Q&A: Too Many Pets

Q. While ours is a pet-friendly community we do have rules and regulations that limit the number of pets that residents can keep. Our rules and regs state that owners may not have more than 2 pets, one of which may be a dog. One of the unit owners—who also happens to be, not surprisingly, a board member—keeps 4 dogs in her unit as pets—in clear violation of the rules. Since she is a board member, the board will not take action against her. Not only is this unfair, it is against the rules. What can we do to stop this violation of our pet policy?

                       —Board Rule Breaker

A. “While the Board of Directors has the right to create rules and regulations with respect to the operation and use of the property pursuant to Section 18.4(h) of the Illinois Condominium Property Act (“ICPA”) it is the fiduciary obligation of the Board to enforce any existing rule of the Association. See 18.4(r) of the ICPA. Furthermore, Section 18(b)(2) of the ICPA specifically provides that the association shall have one class of membership, which means everyone needs to be treated alike in terms of application of the rules, regardless of whether or not they sit on the board of directors,” explains Matthew Goldberg, Esq., of Bancroft, Richman & Goldberg, LLC.

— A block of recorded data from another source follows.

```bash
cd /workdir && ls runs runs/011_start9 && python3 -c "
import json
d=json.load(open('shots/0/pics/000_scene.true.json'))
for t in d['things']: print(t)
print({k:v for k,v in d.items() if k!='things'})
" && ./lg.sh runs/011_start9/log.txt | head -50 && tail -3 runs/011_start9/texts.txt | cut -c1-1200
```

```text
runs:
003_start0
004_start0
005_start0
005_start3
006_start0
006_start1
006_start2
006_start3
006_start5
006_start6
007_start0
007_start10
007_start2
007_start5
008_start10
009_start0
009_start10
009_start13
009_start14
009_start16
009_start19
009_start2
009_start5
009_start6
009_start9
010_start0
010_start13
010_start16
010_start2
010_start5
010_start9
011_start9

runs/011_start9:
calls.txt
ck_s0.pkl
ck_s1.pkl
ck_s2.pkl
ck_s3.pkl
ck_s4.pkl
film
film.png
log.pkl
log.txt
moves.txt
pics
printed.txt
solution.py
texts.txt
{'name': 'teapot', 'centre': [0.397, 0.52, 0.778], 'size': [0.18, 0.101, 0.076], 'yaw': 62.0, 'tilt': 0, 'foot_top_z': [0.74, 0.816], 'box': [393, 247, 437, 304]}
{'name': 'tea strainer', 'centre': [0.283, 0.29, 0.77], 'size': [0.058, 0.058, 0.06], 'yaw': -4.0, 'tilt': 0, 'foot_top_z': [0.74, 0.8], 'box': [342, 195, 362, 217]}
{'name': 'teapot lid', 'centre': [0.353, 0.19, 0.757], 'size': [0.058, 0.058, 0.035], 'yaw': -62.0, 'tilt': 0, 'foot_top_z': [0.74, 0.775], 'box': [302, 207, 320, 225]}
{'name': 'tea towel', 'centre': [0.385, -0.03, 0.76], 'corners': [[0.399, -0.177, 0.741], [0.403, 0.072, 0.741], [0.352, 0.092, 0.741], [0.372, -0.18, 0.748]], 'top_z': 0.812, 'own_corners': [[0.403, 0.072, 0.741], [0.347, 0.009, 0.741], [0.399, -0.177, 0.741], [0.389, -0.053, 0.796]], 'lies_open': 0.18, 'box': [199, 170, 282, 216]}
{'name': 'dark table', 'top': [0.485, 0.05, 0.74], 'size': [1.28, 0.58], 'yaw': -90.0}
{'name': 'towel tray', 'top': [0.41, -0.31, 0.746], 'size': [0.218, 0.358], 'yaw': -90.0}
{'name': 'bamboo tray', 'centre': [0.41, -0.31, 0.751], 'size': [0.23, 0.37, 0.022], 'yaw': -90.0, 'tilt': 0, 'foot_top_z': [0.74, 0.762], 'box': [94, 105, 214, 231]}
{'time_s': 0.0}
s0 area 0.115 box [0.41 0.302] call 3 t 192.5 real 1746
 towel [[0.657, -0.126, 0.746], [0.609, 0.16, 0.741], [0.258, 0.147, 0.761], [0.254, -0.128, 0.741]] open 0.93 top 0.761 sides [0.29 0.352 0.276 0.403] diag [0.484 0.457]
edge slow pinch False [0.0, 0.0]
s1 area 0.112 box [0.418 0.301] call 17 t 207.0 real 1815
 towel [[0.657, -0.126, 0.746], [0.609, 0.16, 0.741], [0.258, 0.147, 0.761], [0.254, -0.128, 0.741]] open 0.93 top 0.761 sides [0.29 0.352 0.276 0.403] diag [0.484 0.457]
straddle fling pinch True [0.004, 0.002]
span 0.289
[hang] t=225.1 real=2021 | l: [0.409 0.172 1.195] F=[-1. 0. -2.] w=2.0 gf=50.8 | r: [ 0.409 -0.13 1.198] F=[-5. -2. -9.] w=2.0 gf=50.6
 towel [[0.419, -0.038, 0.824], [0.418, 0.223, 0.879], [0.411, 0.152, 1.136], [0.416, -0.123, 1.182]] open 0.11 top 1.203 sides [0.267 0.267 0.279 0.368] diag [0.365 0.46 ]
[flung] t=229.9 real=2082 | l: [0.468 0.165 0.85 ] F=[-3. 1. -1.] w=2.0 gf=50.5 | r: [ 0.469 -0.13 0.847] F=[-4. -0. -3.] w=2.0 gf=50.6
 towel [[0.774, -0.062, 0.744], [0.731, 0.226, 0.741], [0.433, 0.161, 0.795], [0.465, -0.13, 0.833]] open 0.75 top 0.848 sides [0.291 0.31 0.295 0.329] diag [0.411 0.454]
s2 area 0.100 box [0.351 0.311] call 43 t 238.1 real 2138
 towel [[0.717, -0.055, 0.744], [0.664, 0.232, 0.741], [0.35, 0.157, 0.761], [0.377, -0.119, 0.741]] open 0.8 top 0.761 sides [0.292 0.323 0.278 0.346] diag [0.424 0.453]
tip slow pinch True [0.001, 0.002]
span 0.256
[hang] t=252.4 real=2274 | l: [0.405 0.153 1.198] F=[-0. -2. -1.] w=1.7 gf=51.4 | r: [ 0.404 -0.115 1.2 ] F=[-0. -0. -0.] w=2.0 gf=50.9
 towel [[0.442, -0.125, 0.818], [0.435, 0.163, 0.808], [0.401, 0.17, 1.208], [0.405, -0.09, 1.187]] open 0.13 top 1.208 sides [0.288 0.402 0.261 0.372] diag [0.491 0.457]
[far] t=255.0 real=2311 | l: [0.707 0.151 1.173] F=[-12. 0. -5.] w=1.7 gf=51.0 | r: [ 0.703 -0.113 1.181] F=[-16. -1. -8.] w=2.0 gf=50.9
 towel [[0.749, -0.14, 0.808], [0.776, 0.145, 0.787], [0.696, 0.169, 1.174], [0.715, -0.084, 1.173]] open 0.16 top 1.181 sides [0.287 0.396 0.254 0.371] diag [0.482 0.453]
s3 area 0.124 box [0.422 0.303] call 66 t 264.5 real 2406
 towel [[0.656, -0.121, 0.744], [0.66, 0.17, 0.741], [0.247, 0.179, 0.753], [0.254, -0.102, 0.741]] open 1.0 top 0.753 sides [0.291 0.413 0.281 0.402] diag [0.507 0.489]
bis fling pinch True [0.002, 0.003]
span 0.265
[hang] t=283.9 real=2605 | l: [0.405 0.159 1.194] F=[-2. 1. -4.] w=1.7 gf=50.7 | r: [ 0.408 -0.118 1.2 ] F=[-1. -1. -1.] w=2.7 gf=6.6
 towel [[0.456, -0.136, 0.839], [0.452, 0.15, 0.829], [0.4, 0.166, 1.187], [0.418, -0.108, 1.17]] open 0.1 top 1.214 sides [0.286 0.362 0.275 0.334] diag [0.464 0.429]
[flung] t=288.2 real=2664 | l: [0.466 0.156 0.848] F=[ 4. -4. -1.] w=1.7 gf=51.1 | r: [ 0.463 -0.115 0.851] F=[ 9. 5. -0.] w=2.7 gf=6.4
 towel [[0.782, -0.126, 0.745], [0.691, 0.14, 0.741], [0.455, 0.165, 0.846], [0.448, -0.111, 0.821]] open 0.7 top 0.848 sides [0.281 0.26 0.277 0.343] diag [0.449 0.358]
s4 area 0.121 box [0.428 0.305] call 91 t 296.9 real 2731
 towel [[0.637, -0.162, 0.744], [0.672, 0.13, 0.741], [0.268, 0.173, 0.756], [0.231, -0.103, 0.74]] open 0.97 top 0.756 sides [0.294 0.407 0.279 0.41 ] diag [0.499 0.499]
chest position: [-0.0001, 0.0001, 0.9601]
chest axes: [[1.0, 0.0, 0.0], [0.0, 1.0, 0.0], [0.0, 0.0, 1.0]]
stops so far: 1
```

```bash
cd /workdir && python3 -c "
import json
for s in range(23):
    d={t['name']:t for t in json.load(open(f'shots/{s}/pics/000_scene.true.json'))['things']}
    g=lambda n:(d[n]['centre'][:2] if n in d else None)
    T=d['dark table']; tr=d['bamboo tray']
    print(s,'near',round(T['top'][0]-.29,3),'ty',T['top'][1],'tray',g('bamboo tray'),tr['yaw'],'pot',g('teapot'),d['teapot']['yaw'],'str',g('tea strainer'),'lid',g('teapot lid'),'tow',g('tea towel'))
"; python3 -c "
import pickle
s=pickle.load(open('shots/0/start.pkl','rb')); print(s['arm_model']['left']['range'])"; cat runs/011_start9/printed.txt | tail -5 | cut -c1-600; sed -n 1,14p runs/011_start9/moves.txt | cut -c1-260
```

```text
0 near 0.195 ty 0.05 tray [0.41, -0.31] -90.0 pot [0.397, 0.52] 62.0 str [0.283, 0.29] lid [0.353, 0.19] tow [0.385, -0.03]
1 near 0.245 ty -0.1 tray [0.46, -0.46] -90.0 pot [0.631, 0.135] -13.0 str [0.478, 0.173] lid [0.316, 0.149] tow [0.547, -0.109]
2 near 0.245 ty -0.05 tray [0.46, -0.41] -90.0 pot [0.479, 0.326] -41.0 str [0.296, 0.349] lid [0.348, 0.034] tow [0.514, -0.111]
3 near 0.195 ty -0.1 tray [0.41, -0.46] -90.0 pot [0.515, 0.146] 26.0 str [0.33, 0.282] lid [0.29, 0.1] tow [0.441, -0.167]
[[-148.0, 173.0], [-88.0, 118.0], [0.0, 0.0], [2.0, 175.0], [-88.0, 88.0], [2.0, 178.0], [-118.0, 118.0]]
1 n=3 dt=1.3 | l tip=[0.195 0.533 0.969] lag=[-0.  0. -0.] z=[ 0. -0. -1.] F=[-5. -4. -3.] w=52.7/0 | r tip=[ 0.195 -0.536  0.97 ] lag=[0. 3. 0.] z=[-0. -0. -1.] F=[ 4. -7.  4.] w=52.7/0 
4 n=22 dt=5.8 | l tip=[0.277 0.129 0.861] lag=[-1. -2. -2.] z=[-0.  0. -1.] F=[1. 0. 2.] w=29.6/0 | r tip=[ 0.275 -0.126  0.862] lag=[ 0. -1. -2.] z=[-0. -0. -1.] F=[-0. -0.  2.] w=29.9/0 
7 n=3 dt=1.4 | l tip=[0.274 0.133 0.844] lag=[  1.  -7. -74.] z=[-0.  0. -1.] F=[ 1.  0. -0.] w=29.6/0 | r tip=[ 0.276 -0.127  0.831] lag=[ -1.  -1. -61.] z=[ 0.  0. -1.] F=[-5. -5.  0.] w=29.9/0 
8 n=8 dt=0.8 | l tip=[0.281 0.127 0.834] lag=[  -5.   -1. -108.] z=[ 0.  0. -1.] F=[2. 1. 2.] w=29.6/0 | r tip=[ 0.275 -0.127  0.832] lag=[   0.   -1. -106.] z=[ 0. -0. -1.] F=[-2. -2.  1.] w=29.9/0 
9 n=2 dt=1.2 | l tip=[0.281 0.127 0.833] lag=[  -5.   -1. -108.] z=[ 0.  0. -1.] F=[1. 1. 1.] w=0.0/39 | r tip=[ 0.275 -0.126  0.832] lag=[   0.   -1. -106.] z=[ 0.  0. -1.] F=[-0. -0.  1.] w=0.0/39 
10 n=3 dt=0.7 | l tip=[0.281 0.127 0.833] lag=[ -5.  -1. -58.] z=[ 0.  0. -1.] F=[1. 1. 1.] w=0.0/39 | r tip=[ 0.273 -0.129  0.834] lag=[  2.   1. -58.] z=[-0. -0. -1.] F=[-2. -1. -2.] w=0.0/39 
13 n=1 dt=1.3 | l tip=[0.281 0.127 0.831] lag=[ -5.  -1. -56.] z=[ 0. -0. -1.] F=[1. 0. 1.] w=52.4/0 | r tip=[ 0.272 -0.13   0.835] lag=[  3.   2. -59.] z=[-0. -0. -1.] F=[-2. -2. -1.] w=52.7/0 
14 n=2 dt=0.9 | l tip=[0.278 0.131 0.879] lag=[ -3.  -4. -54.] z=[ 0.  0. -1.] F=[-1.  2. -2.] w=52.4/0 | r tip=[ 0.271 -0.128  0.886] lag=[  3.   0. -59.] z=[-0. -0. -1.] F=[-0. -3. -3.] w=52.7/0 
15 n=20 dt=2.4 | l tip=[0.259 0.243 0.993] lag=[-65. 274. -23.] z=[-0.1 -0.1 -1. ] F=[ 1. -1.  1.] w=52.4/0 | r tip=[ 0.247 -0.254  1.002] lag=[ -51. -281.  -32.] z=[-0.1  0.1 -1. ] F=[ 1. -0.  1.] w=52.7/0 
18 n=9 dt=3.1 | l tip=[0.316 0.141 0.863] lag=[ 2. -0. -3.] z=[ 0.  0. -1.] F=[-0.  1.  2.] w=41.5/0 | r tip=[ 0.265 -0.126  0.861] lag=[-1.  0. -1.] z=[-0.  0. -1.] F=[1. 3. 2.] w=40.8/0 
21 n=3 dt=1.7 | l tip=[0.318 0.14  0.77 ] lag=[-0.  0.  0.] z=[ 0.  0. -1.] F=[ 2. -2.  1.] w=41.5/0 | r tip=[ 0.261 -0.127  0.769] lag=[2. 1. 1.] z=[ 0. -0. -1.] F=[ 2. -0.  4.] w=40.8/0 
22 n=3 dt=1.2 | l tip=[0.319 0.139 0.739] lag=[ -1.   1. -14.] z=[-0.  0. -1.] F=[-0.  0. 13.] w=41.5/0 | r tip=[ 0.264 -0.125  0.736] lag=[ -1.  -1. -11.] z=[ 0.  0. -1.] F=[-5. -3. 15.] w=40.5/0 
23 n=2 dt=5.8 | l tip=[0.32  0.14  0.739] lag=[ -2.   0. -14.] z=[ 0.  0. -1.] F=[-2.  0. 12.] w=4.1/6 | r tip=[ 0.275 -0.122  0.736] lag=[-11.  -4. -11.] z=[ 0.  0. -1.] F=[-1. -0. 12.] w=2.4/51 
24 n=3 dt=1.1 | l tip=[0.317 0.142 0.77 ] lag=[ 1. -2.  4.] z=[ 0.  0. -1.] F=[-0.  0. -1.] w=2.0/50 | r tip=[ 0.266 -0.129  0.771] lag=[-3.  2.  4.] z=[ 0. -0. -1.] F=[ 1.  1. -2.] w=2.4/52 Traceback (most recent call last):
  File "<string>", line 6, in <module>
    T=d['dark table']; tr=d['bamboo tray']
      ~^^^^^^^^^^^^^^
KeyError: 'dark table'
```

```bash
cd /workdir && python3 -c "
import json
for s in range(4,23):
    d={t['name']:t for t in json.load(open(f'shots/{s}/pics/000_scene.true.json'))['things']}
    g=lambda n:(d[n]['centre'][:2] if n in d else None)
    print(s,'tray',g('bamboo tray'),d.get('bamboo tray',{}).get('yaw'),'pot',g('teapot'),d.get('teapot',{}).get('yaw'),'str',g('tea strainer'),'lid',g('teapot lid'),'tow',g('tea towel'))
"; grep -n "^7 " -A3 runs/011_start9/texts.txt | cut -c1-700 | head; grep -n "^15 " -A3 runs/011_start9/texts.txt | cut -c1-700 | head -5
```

 “Board members maintaining four dogs, where the rule only provides for one, is a clear violation of the rule and the remainder of the Board has a duty to enforce the rule. Your first step should be to formally demand, in writing, that the Board enforce the rule as required. If the Board fails to comply, you have a right to bring a “derivative action” against the board to require them to enforce the rule and against the offending unit owner/board member for their violation of the rule. A derivative action is a right that comes from the common law and is reserved to an individual (in this case a unit owner/member) to act on behalf of the corporation (the unit owners association being a corporation) to enforce a right belonging to the corporation where the board of directors has failed to do so.

 “In addition, you may have a claim against the board directly for breaching their fiduciary duty to you by failing to enforce the rule. Under Illinois Law, a fiduciary duty is the highest obligation one person can owe to another. It is considered to be sacred and a violation of this duty can result in individual liability for the board of directors. You may also be able to recover your legal fees expended in litigating this case.”